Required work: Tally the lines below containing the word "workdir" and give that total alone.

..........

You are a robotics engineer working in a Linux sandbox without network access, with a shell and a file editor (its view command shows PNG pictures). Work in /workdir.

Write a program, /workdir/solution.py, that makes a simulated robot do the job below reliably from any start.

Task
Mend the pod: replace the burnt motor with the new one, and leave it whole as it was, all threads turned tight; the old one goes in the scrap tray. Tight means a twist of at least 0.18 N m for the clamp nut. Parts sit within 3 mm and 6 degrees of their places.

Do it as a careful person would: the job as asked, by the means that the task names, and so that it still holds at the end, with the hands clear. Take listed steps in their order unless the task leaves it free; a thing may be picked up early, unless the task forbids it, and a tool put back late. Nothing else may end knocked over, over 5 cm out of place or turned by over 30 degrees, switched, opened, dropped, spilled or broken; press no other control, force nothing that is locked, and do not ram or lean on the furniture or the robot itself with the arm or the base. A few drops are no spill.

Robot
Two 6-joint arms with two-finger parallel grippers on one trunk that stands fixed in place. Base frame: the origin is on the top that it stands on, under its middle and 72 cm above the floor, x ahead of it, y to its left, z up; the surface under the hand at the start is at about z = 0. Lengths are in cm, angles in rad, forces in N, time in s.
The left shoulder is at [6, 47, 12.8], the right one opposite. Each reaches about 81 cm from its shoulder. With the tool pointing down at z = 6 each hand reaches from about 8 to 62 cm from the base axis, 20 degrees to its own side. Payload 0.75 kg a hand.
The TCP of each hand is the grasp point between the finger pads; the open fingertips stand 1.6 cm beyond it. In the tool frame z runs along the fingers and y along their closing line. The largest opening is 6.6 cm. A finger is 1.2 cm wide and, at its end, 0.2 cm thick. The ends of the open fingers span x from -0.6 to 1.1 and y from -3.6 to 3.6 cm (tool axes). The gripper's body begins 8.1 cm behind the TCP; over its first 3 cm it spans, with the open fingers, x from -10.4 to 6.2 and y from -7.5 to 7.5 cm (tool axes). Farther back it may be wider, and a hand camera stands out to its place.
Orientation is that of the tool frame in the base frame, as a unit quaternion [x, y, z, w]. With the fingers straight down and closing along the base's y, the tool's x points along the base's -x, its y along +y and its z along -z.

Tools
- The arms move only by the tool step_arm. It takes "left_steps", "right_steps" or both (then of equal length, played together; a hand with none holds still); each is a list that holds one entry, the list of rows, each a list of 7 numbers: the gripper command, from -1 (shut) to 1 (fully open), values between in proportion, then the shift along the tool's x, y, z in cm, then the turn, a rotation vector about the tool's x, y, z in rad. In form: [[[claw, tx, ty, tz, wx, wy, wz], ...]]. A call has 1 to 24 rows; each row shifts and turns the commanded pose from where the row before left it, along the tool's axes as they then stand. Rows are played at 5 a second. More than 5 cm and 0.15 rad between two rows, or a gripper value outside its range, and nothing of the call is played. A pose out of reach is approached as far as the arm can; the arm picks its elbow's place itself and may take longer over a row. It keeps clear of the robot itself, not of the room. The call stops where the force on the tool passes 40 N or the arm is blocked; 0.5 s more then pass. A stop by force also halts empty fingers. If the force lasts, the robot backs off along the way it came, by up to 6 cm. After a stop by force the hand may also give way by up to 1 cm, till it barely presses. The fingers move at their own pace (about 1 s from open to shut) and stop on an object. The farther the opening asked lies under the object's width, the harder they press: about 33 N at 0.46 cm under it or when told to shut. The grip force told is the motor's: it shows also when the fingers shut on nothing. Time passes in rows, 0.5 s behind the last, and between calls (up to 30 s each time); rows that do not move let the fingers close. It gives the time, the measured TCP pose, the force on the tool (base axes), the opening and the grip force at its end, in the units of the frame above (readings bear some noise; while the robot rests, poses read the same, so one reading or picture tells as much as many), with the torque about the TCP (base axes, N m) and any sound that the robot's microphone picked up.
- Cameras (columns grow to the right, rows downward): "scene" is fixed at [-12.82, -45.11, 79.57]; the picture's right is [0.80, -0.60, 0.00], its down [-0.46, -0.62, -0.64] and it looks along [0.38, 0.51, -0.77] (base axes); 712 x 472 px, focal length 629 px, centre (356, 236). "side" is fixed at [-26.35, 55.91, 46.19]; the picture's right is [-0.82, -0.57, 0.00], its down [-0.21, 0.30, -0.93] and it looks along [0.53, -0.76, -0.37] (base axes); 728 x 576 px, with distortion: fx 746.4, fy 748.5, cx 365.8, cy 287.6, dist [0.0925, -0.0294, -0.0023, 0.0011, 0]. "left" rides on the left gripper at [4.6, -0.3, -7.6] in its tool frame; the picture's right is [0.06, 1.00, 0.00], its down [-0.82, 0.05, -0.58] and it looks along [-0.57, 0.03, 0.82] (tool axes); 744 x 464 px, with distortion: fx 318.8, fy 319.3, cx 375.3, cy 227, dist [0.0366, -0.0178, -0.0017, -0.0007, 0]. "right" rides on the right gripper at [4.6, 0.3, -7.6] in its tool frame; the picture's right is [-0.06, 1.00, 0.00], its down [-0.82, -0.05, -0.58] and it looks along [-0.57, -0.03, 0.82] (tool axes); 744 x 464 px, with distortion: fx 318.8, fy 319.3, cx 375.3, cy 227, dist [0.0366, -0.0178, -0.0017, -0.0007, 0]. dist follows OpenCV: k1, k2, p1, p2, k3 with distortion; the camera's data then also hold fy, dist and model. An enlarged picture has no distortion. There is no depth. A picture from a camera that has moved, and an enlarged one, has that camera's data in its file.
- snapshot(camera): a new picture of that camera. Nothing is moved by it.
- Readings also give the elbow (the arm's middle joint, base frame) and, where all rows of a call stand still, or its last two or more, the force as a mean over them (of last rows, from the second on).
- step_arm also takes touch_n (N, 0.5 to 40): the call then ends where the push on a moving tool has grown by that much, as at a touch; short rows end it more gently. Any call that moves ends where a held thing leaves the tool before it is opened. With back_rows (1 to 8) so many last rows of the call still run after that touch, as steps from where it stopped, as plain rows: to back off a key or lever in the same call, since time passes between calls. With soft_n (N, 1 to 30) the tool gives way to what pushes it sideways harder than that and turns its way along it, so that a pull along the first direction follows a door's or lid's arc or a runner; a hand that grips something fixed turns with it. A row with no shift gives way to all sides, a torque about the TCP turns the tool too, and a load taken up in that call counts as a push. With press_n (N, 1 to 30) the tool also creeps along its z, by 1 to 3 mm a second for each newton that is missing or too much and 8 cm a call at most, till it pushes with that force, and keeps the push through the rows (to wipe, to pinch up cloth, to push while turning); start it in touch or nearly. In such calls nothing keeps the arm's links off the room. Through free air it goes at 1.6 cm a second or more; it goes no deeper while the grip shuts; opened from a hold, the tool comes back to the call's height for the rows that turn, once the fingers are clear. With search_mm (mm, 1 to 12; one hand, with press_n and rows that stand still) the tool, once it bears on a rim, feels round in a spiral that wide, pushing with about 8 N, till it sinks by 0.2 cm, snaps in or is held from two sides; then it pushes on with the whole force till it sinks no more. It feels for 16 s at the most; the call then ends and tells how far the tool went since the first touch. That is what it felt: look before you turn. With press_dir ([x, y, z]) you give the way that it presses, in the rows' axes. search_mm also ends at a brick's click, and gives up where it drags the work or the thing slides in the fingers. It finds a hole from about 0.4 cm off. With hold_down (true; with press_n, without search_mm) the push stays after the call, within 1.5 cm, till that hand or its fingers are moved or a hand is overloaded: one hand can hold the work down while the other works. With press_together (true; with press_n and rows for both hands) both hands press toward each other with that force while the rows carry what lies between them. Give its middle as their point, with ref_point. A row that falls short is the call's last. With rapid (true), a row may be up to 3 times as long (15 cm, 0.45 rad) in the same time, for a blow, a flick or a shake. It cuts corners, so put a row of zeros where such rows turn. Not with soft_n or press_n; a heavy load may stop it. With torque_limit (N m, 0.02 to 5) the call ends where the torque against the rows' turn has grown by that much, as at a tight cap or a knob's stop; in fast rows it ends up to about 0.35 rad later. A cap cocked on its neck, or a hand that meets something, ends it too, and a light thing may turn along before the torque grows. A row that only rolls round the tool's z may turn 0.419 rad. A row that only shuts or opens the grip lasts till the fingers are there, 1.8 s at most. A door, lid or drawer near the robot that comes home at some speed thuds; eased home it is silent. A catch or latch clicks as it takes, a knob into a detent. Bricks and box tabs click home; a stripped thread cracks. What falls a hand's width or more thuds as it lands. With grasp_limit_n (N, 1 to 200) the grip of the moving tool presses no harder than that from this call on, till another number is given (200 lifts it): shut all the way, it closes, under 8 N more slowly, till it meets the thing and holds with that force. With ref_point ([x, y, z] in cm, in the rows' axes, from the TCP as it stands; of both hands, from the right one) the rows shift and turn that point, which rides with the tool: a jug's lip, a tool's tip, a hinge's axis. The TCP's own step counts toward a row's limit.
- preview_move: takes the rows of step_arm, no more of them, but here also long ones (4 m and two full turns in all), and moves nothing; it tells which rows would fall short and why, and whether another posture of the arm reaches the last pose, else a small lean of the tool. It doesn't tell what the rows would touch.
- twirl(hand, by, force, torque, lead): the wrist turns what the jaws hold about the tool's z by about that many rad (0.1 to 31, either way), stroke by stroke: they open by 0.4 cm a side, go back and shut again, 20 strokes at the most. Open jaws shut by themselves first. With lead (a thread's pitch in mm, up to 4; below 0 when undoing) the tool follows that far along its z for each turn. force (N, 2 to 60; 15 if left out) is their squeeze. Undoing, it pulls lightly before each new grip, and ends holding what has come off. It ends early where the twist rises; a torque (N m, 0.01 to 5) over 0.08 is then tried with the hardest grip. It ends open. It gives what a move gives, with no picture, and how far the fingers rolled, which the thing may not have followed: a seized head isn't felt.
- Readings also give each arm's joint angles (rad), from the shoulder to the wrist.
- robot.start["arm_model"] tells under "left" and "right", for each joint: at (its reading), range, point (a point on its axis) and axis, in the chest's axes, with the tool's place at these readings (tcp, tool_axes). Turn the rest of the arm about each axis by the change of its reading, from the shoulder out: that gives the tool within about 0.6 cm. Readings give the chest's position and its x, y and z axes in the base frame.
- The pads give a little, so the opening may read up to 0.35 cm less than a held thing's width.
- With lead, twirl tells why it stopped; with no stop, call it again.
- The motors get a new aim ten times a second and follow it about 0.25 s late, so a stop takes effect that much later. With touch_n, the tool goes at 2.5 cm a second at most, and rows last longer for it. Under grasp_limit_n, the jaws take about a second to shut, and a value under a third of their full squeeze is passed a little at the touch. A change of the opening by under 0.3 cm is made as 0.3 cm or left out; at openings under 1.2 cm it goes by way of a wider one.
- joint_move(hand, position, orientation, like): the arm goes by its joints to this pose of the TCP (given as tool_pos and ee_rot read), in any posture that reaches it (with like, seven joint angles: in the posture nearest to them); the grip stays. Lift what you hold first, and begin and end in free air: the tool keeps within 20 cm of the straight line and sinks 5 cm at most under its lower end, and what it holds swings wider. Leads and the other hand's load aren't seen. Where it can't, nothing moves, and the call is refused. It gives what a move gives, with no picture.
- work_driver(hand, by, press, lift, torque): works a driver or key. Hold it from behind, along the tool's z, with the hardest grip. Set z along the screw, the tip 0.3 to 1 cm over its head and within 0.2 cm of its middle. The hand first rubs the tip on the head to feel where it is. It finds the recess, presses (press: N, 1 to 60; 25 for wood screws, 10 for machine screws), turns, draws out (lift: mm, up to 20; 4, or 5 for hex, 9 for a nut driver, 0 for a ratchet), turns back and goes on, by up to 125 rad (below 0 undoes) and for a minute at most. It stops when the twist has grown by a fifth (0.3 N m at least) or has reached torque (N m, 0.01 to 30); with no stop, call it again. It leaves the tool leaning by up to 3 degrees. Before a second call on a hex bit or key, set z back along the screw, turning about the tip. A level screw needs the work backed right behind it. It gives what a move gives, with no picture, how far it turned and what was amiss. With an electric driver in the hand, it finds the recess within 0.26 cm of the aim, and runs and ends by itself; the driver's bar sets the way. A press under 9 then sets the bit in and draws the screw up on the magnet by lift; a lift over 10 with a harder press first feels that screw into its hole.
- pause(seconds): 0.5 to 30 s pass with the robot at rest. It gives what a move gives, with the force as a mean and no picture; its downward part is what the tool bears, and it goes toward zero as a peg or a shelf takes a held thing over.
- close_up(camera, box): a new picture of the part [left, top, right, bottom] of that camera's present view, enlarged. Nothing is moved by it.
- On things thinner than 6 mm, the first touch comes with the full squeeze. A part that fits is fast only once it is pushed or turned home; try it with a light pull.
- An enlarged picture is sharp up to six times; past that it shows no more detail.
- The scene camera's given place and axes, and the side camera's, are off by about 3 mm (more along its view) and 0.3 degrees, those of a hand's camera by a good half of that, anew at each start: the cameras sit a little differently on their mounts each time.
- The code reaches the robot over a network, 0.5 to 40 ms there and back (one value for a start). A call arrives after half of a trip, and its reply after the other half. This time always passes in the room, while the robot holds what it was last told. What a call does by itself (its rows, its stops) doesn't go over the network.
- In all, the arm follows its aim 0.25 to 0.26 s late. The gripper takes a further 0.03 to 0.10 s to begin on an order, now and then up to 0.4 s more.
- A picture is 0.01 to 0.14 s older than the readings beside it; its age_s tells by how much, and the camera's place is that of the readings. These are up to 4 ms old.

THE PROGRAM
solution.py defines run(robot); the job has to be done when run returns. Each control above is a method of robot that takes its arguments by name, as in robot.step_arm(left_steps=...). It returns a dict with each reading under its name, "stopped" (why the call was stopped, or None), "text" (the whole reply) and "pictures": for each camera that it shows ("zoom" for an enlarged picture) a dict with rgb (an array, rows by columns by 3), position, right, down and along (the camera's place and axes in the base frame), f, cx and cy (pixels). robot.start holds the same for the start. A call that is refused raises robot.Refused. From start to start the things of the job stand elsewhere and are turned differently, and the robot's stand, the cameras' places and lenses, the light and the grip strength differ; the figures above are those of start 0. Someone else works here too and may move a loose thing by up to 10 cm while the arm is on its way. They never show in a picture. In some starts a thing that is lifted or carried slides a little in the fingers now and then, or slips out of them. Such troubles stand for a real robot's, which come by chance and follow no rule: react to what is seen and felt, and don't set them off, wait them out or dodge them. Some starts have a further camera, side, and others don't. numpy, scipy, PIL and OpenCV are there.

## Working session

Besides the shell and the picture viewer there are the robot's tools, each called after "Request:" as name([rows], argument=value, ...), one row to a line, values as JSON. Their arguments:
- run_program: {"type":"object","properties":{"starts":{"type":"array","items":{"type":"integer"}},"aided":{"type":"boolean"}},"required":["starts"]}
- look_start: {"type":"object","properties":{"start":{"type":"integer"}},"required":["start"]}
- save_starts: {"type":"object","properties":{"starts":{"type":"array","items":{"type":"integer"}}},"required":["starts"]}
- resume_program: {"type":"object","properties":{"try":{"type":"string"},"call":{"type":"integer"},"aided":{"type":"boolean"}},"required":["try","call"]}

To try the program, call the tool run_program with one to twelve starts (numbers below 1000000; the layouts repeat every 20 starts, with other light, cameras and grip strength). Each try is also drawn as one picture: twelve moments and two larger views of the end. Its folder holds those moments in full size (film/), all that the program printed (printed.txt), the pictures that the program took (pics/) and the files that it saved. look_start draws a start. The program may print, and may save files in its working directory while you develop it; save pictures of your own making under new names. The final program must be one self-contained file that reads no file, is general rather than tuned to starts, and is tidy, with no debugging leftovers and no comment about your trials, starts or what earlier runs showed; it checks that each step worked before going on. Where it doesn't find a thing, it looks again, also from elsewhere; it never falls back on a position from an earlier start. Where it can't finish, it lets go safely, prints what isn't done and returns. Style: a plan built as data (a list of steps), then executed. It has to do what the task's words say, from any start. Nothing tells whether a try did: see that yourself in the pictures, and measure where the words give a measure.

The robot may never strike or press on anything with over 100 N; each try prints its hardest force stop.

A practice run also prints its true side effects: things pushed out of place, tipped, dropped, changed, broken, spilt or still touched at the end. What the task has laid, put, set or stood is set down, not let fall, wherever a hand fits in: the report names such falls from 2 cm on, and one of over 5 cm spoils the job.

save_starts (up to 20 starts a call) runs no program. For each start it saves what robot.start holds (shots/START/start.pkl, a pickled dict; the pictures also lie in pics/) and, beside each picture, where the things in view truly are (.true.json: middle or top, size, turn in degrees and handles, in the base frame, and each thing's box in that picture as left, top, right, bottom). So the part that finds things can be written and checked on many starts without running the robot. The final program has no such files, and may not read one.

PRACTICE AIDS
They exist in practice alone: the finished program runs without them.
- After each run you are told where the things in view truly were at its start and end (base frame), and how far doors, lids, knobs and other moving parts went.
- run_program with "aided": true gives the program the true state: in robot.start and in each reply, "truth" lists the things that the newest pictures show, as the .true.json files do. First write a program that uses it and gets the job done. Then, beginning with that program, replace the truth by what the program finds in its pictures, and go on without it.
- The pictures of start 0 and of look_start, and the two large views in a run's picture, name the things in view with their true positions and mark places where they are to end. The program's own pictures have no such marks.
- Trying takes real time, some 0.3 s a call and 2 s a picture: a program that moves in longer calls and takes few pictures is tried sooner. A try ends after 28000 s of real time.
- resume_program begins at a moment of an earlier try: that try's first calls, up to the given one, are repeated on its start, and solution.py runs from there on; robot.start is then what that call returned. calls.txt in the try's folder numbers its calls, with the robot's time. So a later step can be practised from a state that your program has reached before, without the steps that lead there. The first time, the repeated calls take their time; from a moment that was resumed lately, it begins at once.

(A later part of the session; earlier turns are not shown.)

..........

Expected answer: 2